Khlifa Chibani, ancien porte-parole du ministère de l’Intérieur, minimise, “Ce n’est pas important (de savoir) comment Sokrafi est mort. En marche avant ou en faisant marche arrière, ce n’est pas ça le plus important. Le plus important c’est qu’il n’y avait pas l’intention de le tuer.”
“Je ne fais que donner la version officielle du ministère de l’Intérieur”, insiste-t-il en minimisant , “Je ne suis ni juge d’instruction, ni magistrat. Je n’ai pas à vérifier les vidéos et je ne veux pas les voir. Ça, c’est le rôle de la justice. Pour moi, je faisais mon travail et mes paroles ne sont pas sacrées. Il se peut que j’ai eu tort sur certains points, mais de toutes les façons je devais communiquer ainsi”.
Ces affaires sont représentatives d’une véritable impunité policière.

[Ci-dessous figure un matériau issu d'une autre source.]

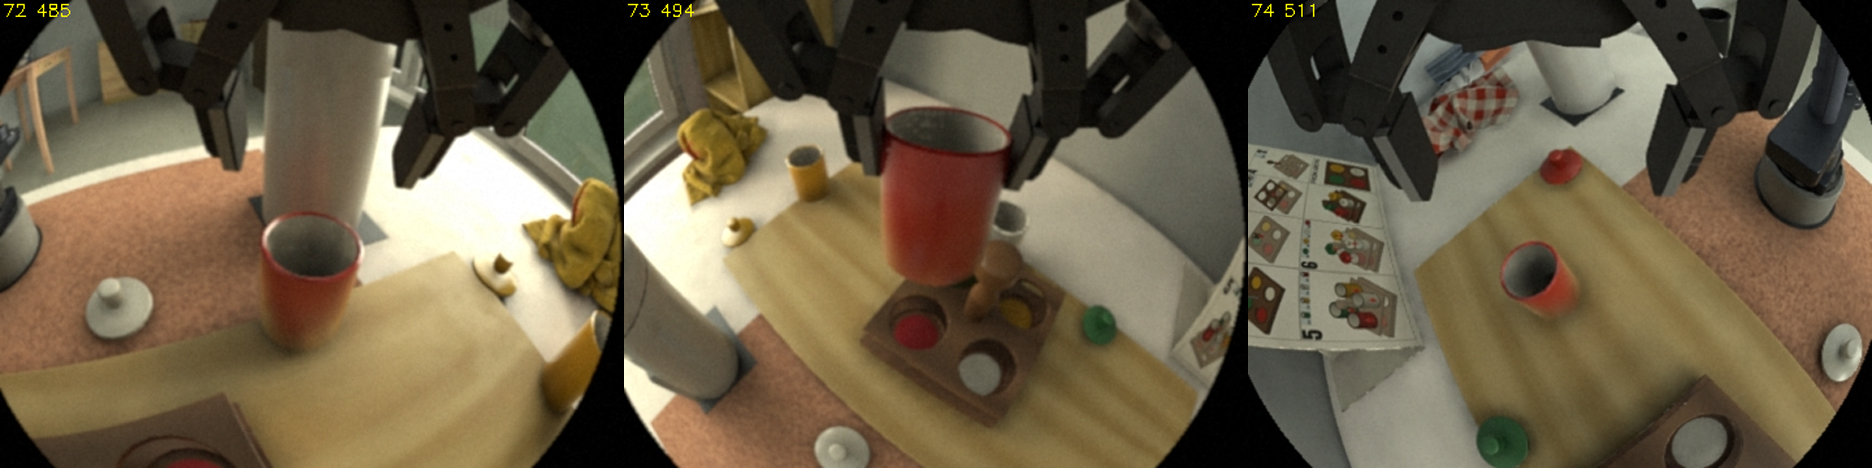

Les trois cas ont été médiatisés notamment par le biais des réseaux sociaux. Pour autant, aucun membre des forces de l’ordre n’a été formellement condamné.
Le ministère de l’Intérieur communique systématiquement après chaque nouvelle victime, n’hésitant pas à diffuser de fausses informations pour étouffer l’affaire et calmer la population. Pour autant, le ministère de l’Intérieur n’est pas légitime à communiquer sur ces cas. Mais en le faisant, il intimide ceux qui doivent réellement tirer ces affaires au clair. La justice traîne, et les mémoires oublient.